En 1324 après le pèlerinage de son empereur à la Mecque, le Mali était devenu une terre quasi mythique pour l’Europe et l’Afrique du Nord. On connaissait la richesse de cet empire flamboyant, on avait entendu parler de son centre culturel à Tombouctou où on enseignait le droit, la philosophie, l’astronomie et la théologie. Mais les historiens découvrent une civilisation encore plus fascinante qu’on ne le croyait.

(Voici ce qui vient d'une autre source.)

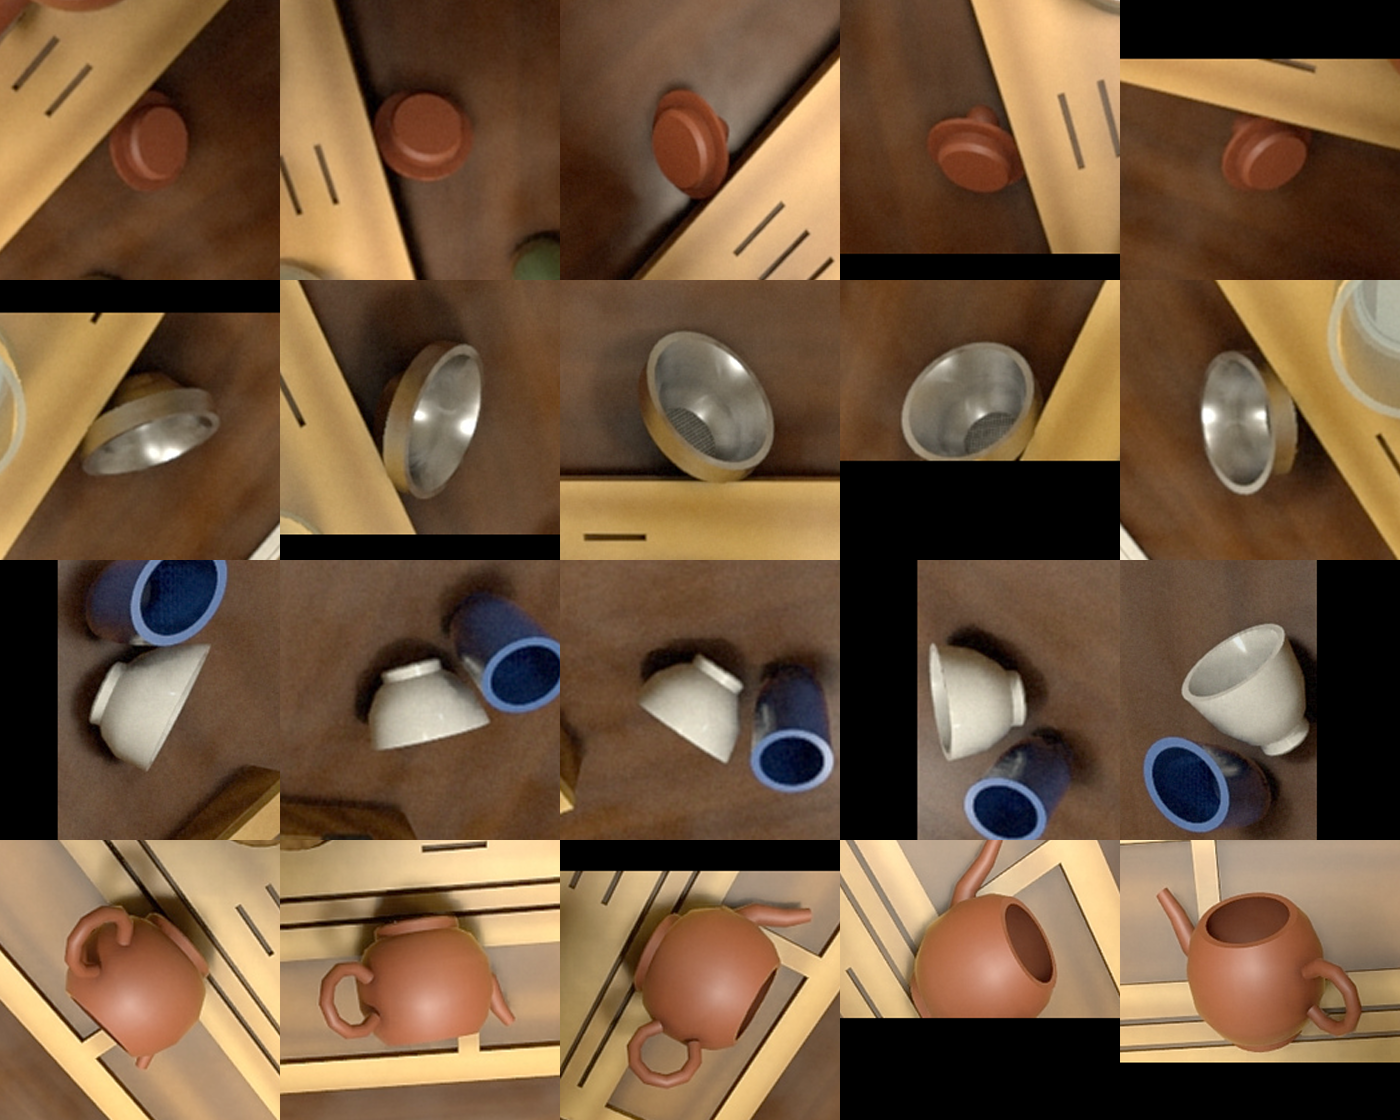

(empire mandingue) – Les Manuscrits de Tombouctou by newera-8-rise

Parmi les voyageurs étrangers, mi-marchands, mi-espions, qui ont sillonné la région attirés par la curiosité ou la richesse du pays, il y eut le célèbre ambassadeur historien Ibn Battuta. Ibn Battuta est le seul témoin oculaire à laisser un écrit antérieur à ceux des découvreurs européens. Après un long périple de plus de 120 mille km qui l’amena jusqu’en Chine, le “voyageur de l’islam”, comme on le surnommait, fut chargé par le sultan du Maroc d’aller visiter ce riche voisin du Soudan (“le pays des noirs” en arabe). Ibn Battuta revint de ce voyage au Mali, émerveillé par la splendeur de l’empire mais déçu de ne pas avoir été couvert d’or par l’empereur malien

 

UN TEMOIN OCULAIRE :
UN_TEMOIN_OCULAIREIbn Battuta a visité l’empire du Mali en 1352 et 1353. Dans son récit il décrit la société malienne.:« Les actes d’injustice sont rares chez eux, de tous les peuples c’est celui qui est le moins porté à en commettre, et le sultan ne pardonne jamais à ceux quiconque s’en rend coupable. Dans toute l’étendue du pays il règne une sécurité parfaite, on peut y demeurer et voyager sans craindre le vol ou la rapine…»
En ce qui concerne le luxe de la cour imperiale du Mali, le célèbre chroniqueur arabe écrit : « La salle (d’audiences) a trois fenêtres en bois recouvertes de plaques d’argent, et, au-dessous, trois autres recouvertes de plaques d’or… Les écuyers arrivent avec des armes magnifiques : carquois d’or et d’argent, sabres ornés d’or ainsi que leur fourreau, lances d’or et d’argent, massues de cristal...»Ibn Battuta – récit de voyage (Rihla)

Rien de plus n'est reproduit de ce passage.